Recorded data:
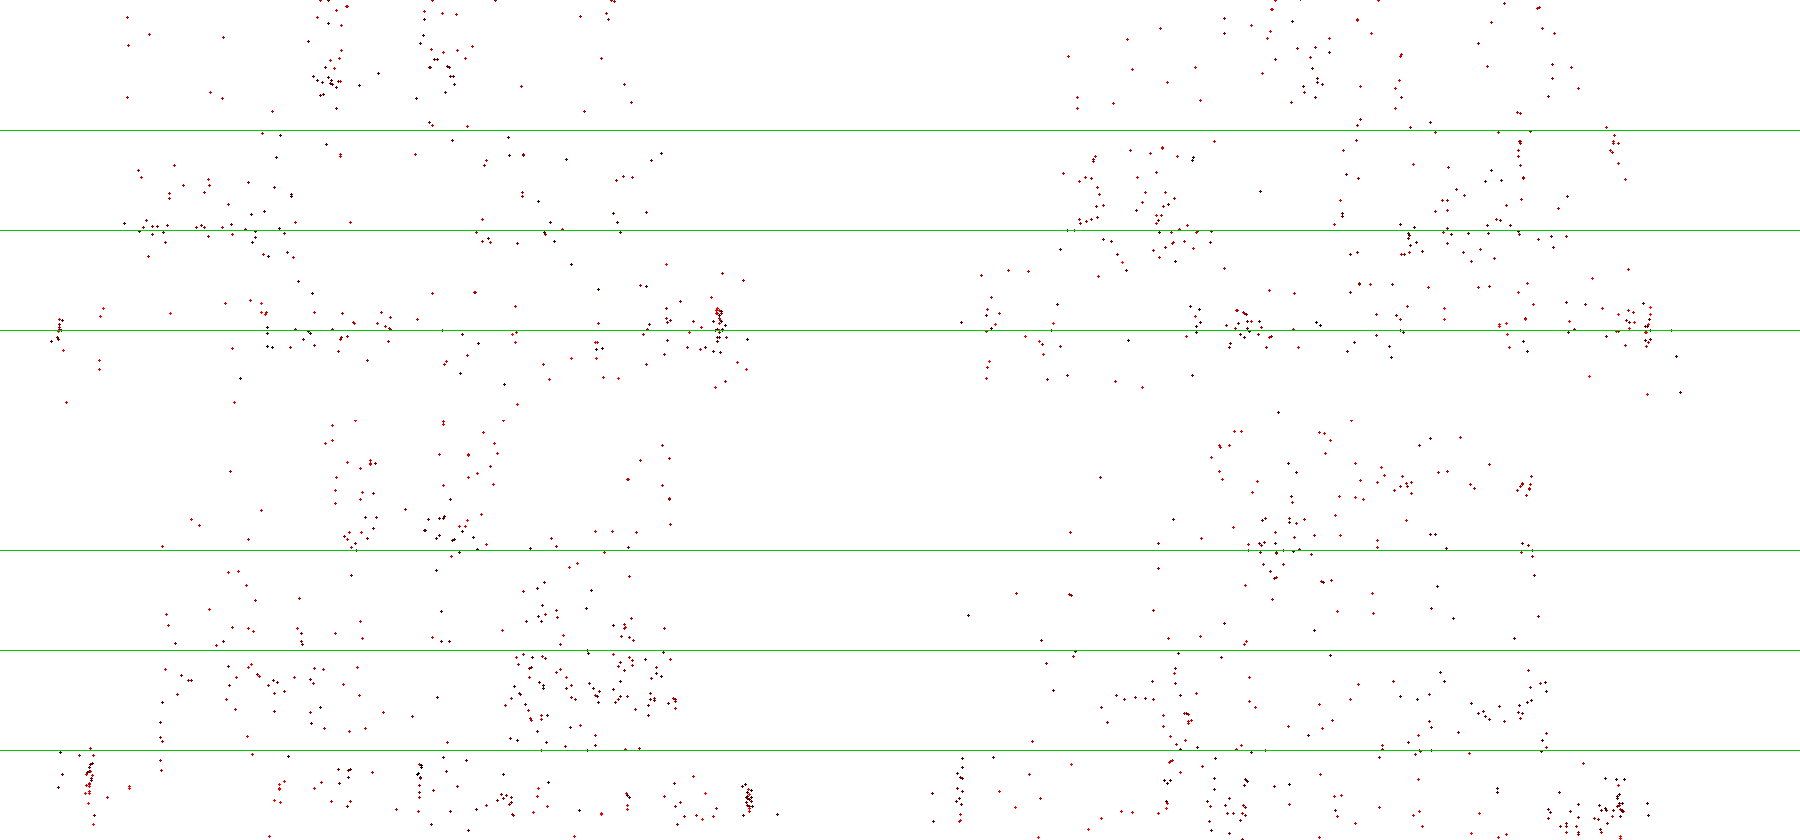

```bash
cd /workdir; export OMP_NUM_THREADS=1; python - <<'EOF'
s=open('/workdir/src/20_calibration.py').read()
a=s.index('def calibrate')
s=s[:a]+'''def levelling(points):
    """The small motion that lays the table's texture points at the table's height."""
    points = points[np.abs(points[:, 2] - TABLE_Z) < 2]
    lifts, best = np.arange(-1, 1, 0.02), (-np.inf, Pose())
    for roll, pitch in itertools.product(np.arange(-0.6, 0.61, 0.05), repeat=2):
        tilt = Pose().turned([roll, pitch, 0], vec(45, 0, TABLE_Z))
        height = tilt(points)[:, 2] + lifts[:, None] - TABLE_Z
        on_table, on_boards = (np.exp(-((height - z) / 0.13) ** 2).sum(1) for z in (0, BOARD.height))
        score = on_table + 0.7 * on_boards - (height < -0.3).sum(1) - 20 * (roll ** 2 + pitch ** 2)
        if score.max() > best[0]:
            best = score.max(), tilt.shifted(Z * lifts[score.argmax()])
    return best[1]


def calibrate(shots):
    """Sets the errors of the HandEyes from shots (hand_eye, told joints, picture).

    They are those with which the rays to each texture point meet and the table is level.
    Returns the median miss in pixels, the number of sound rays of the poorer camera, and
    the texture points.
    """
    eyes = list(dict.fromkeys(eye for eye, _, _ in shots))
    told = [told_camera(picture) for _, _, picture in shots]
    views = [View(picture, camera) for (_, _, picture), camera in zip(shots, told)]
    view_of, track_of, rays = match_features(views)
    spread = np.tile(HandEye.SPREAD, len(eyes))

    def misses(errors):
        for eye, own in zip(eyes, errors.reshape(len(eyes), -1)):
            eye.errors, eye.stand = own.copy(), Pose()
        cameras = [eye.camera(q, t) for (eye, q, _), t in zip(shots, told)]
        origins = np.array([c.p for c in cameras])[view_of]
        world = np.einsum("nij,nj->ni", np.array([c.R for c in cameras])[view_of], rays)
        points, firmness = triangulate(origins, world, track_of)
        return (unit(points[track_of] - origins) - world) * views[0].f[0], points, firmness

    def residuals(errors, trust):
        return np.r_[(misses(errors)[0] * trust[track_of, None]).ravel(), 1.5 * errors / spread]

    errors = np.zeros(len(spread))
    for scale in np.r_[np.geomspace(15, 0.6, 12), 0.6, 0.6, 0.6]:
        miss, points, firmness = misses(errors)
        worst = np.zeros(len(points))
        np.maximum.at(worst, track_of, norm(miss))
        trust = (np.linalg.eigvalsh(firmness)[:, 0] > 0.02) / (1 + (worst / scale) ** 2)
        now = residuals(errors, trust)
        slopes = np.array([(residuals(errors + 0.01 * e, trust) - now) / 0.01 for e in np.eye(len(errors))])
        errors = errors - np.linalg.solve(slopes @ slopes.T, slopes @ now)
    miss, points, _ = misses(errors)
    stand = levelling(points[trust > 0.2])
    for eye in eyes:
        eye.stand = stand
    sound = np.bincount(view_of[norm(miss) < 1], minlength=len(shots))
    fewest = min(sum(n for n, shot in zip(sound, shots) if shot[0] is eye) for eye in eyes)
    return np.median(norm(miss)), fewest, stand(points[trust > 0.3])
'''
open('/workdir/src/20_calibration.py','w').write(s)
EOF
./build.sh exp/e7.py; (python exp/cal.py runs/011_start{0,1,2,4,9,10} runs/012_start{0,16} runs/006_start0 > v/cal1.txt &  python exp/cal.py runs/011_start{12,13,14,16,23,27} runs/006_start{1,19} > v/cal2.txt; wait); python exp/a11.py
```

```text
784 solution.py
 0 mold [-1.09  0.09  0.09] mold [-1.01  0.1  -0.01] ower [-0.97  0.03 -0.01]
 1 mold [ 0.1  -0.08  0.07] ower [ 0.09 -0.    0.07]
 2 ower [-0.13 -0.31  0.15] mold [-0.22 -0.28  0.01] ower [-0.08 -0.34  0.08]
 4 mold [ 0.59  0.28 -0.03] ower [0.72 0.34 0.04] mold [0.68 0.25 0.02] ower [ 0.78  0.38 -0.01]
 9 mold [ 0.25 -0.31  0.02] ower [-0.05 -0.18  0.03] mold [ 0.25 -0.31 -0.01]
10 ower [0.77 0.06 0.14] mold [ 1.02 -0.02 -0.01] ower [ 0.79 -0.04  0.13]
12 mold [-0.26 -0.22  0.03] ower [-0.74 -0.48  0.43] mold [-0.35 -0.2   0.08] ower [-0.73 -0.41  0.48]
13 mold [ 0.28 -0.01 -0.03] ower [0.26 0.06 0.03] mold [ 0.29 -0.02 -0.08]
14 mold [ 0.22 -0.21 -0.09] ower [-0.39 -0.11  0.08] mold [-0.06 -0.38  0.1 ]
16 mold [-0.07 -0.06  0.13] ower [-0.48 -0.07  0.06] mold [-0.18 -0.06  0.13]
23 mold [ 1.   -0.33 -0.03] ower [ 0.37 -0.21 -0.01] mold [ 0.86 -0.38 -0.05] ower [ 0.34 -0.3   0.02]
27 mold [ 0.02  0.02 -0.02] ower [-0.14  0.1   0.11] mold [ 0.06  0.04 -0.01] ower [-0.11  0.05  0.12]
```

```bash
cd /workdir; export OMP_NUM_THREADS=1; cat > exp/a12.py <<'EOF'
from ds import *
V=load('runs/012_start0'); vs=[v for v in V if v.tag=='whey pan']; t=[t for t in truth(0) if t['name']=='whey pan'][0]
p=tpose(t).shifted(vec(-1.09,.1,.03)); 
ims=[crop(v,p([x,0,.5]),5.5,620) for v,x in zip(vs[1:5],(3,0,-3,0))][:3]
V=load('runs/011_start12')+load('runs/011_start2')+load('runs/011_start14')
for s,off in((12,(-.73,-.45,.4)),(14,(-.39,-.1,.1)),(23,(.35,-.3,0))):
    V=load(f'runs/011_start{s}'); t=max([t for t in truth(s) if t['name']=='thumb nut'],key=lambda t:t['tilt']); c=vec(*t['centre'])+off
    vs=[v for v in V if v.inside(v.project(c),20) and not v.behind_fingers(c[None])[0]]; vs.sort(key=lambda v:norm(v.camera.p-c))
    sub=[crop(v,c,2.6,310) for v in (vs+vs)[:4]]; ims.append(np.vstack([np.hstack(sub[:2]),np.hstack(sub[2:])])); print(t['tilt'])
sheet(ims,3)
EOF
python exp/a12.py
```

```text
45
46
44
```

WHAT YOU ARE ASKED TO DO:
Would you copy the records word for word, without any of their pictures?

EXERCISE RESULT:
```bash
cd /workdir; export OMP_NUM_THREADS=1; python - <<'EOF'
s=open('/workdir/src/20_calibration.py').read()
a=s.index('def calibrate')
s=s[:a]+'''def levelling(points):
    """The small motion that lays the table's texture points at the table's height."""
    points = points[np.abs(points[:, 2] - TABLE_Z) < 2]
    lifts, best = np.arange(-1, 1, 0.02), (-np.inf, Pose())
    for roll, pitch in itertools.product(np.arange(-0.6, 0.61, 0.05), repeat=2):
        tilt = Pose().turned([roll, pitch, 0], vec(45, 0, TABLE_Z))
        height = tilt(points)[:, 2] + lifts[:, None] - TABLE_Z
        on_table, on_boards = (np.exp(-((height - z) / 0.13) ** 2).sum(1) for z in (0, BOARD.height))
        score = on_table + 0.7 * on_boards - (height < -0.3).sum(1) - 20 * (roll ** 2 + pitch ** 2)
        if score.max() > best[0]:
            best = score.max(), tilt.shifted(Z * lifts[score.argmax()])
    return best[1]


def calibrate(shots):
    """Sets the errors of the HandEyes from shots (hand_eye, told joints, picture).

    They are those with which the rays to each texture point meet and the table is level.
    Returns the median miss in pixels, the number of sound rays of the poorer camera, and
    the texture points.
    """
    eyes = list(dict.fromkeys(eye for eye, _, _ in shots))
    told = [told_camera(picture) for _, _, picture in shots]
    views = [View(picture, camera) for (_, _, picture), camera in zip(shots, told)]
    view_of, track_of, rays = match_features(views)
    spread = np.tile(HandEye.SPREAD, len(eyes))

    def misses(errors):
        for eye, own in zip(eyes, errors.reshape(len(eyes), -1)):
            eye.errors, eye.stand = own.copy(), Pose()
        cameras = [eye.camera(q, t) for (eye, q, _), t in zip(shots, told)]
        origins = np.array([c.p for c in cameras])[view_of]
        world = np.einsum("nij,nj->ni", np.array([c.R for c in cameras])[view_of], rays)
        points, firmness = triangulate(origins, world, track_of)
        return (unit(points[track_of] - origins) - world) * views[0].f[0], points, firmness

    def residuals(errors, trust):
        return np.r_[(misses(errors)[0] * trust[track_of, None]).ravel(), 1.5 * errors / spread]

    errors = np.zeros(len(spread))
    for scale in np.r_[np.geomspace(15, 0.6, 12), 0.6, 0.6, 0.6]:
        miss, points, firmness = misses(errors)
        worst = np.zeros(len(points))
        np.maximum.at(worst, track_of, norm(miss))
        trust = (np.linalg.eigvalsh(firmness)[:, 0] > 0.02) / (1 + (worst / scale) ** 2)
        now = residuals(errors, trust)
        slopes = np.array([(residuals(errors + 0.01 * e, trust) - now) / 0.01 for e in np.eye(len(errors))])
        errors = errors - np.linalg.solve(slopes @ slopes.T, slopes @ now)
    miss, points, _ = misses(errors)
    stand = levelling(points[trust > 0.2])
    for eye in eyes:
        eye.stand = stand
    sound = np.bincount(view_of[norm(miss) < 1], minlength=len(shots))
    fewest = min(sum(n for n, shot in zip(sound, shots) if shot[0] is eye) for eye in eyes)
    return np.median(norm(miss)), fewest, stand(points[trust > 0.3])
'''
open('/workdir/src/20_calibration.py','w').write(s)
EOF
./build.sh exp/e7.py; (python exp/cal.py runs/011_start{0,1,2,4,9,10} runs/012_start{0,16} runs/006_start0 > v/cal1.txt &  python exp/cal.py runs/011_start{12,13,14,16,23,27} runs/006_start{1,19} > v/cal2.txt; wait); python exp/a11.py
```

```text
784 solution.py
 0 mold [-1.09  0.09  0.09] mold [-1.01  0.1  -0.01] ower [-0.97  0.03 -0.01]
 1 mold [ 0.1  -0.08  0.07] ower [ 0.09 -0.    0.07]
 2 ower [-0.13 -0.31  0.15] mold [-0.22 -0.28  0.01] ower [-0.08 -0.34  0.08]
 4 mold [ 0.59  0.28 -0.03] ower [0.72 0.34 0.04] mold [0.68 0.25 0.02] ower [ 0.78  0.38 -0.01]
 9 mold [ 0.25 -0.31  0.02] ower [-0.05 -0.18  0.03] mold [ 0.25 -0.31 -0.01]
10 ower [0.77 0.06 0.14] mold [ 1.02 -0.02 -0.01] ower [ 0.79 -0.04  0.13]
12 mold [-0.26 -0.22  0.03] ower [-0.74 -0.48  0.43] mold [-0.35 -0.2   0.08] ower [-0.73 -0.41  0.48]
13 mold [ 0.28 -0.01 -0.03] ower [0.26 0.06 0.03] mold [ 0.29 -0.02 -0.08]
14 mold [ 0.22 -0.21 -0.09] ower [-0.39 -0.11  0.08] mold [-0.06 -0.38  0.1 ]
16 mold [-0.07 -0.06  0.13] ower [-0.48 -0.07  0.06] mold [-0.18 -0.06  0.13]
23 mold [ 1.   -0.33 -0.03] ower [ 0.37 -0.21 -0.01] mold [ 0.86 -0.38 -0.05] ower [ 0.34 -0.3   0.02]
27 mold [ 0.02  0.02 -0.02] ower [-0.14  0.1   0.11] mold [ 0.06  0.04 -0.01] ower [-0.11  0.05  0.12]
```

```bash
cd /workdir; export OMP_NUM_THREADS=1; cat > exp/a12.py <<'EOF'
from ds import *
V=load('runs/012_start0'); vs=[v for v in V if v.tag=='whey pan']; t=[t for t in truth(0) if t['name']=='whey pan'][0]
p=tpose(t).shifted(vec(-1.09,.1,.03)); 
ims=[crop(v,p([x,0,.5]),5.5,620) for v,x in zip(vs[1:5],(3,0,-3,0))][:3]
V=load('runs/011_start12')+load('runs/011_start2')+load('runs/011_start14')
for s,off in((12,(-.73,-.45,.4)),(14,(-.39,-.1,.1)),(23,(.35,-.3,0))):
    V=load(f'runs/011_start{s}'); t=max([t for t in truth(s) if t['name']=='thumb nut'],key=lambda t:t['tilt']); c=vec(*t['centre'])+off
    vs=[v for v in V if v.inside(v.project(c),20) and not v.behind_fingers(c[None])[0]]; vs.sort(key=lambda v:norm(v.camera.p-c))
    sub=[crop(v,c,2.6,310) for v in (vs+vs)[:4]]; ims.append(np.vstack([np.hstack(sub[:2]),np.hstack(sub[2:])])); print(t['tilt'])
sheet(ims,3)
EOF
python exp/a12.py
```

```text
45
46
44
```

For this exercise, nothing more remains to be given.